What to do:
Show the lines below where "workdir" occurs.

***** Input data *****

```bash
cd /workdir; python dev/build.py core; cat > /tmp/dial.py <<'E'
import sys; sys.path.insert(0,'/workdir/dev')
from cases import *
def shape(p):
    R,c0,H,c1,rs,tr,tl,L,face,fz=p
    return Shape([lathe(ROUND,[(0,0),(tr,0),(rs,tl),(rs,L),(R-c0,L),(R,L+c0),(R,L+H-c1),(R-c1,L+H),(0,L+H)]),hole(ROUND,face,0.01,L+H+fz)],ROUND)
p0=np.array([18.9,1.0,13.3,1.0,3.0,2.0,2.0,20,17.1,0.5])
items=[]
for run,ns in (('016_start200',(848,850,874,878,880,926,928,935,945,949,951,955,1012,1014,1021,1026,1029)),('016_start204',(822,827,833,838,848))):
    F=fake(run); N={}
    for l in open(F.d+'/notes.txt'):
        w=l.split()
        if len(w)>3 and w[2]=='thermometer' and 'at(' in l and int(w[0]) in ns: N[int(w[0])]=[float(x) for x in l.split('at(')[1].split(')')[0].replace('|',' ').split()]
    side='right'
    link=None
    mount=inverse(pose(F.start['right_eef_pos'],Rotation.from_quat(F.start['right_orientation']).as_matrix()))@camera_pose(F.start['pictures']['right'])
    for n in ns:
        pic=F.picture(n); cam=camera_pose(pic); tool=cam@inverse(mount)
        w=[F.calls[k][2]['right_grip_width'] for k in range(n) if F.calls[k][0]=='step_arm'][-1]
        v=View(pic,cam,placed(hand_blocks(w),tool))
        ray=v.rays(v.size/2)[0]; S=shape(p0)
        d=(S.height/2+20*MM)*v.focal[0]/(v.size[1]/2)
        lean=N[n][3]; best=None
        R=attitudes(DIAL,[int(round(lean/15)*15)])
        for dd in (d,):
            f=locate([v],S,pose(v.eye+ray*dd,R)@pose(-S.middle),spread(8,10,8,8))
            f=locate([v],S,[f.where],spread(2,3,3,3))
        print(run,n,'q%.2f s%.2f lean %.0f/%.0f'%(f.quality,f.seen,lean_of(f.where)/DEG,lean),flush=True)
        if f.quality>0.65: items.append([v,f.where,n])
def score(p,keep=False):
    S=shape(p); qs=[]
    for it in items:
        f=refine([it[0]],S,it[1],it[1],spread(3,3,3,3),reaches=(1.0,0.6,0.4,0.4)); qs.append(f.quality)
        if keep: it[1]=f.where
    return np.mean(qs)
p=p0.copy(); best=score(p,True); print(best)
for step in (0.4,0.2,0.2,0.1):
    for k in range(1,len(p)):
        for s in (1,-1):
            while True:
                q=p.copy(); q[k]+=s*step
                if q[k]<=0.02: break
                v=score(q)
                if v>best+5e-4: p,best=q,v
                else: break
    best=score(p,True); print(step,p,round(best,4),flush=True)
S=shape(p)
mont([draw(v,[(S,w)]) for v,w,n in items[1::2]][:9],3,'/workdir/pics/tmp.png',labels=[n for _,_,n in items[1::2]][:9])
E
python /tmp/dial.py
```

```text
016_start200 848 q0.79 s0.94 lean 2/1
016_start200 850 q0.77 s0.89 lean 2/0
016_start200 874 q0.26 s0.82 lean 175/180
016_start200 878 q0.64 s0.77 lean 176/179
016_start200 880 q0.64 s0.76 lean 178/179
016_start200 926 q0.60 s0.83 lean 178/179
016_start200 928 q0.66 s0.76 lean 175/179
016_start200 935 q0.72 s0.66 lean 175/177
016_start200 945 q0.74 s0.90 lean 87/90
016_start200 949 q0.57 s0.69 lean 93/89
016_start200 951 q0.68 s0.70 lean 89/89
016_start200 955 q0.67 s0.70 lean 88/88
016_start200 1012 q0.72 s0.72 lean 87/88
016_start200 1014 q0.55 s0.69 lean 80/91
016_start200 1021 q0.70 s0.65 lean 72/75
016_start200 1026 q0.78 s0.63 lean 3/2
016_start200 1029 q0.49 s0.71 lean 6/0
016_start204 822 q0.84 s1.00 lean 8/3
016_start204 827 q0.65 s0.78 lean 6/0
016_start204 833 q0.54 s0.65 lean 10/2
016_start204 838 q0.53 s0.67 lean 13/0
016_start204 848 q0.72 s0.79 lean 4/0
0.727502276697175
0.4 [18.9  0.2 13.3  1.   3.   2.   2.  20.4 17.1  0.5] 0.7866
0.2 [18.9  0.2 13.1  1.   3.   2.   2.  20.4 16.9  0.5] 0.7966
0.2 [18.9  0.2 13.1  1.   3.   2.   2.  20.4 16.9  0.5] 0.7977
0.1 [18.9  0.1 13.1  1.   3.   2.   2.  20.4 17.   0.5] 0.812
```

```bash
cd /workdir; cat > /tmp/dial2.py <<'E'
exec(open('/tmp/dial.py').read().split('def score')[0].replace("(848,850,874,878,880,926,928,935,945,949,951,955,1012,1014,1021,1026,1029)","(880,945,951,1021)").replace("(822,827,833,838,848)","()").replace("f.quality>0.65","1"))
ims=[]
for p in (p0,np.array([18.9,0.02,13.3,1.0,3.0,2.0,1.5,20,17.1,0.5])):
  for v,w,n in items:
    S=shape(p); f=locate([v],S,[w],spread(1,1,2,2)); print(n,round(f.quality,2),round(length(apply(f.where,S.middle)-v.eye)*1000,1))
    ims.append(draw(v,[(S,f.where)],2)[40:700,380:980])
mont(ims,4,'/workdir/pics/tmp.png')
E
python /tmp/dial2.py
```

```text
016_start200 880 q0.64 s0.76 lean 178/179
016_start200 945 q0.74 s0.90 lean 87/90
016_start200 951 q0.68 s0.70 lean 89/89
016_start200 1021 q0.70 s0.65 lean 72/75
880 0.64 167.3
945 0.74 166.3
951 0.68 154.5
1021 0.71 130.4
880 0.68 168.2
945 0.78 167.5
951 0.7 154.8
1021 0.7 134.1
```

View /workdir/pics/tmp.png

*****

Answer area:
cd /workdir; python dev/build.py core; cat > /tmp/dial.py <<'E'
import sys; sys.path.insert(0,'/workdir/dev')
mont([draw(v,[(S,w)]) for v,w,n in items[1::2]][:9],3,'/workdir/pics/tmp.png',labels=[n for _,_,n in items[1::2]][:9])
cd /workdir; cat > /tmp/dial2.py <<'E'
mont(ims,4,'/workdir/pics/tmp.png')
View /workdir/pics/tmp.png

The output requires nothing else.